Elapsed time is 21.701752 seconds.
Elapsed time is 21.117268 seconds.
Elapsed time is 21.384318 seconds.
Elapsed time is 21.359225 seconds.
Elapsed time is 21.911570 seconds.
Elapsed time is 21.086259 seconds.
Elapsed time is 21.263040 seconds.
Elapsed time is 21.472175 seconds.
Elapsed time is 21.561370 seconds.
Elapsed time is 21.330314 seconds.
Elapsed time is 21.546260 seconds.
Generally SVD is a difficult to paralellize routine. You can check here that with a high end Tesla card, the speedup is not very impressive.
You have a GTX460 card - Fermi architecture. The card is optimized for gaming (single precision computations), not HPC (double precision computation). The Single Precision / Double Precision throughput ratio is 12. So the card has 873 GFLOPS SP / 72 GFLOPS DP. Check here.
So if the Md array uses double precision elements, then the computation on it would be rather slow. Also there's a high chance that when calling the CPU routine, all CPU cores will get utilized, reducing the possible gain of running the routine on the GPU. Plus, in the GPU run you pay time for transferring the buffer to the device.

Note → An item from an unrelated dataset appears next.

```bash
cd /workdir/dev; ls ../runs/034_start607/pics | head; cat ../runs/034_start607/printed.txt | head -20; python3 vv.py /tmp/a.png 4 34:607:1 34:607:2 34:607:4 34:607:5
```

Per Divakar's suggestion, you could use Md = single(Md) to convert your array to single precision and run the benchmark again. You can try and go with a bigger dataset size to see if something changes. I don't expect to much gain for this routine on your GPU.
Update 1:
After you posted the results, I saw that the DP/SP time ratio is 2. On the CPU side this is normal, because you can fit 2 times less double values in SSE registers. However, a ratio of only 2 on the GPU side means that the gpu code does not make best use of the SM cores - because the theoretical ratio is 12. In other words, I would have expected much better SP performance for an optimized code, compared to DP. It seems that this is not the case.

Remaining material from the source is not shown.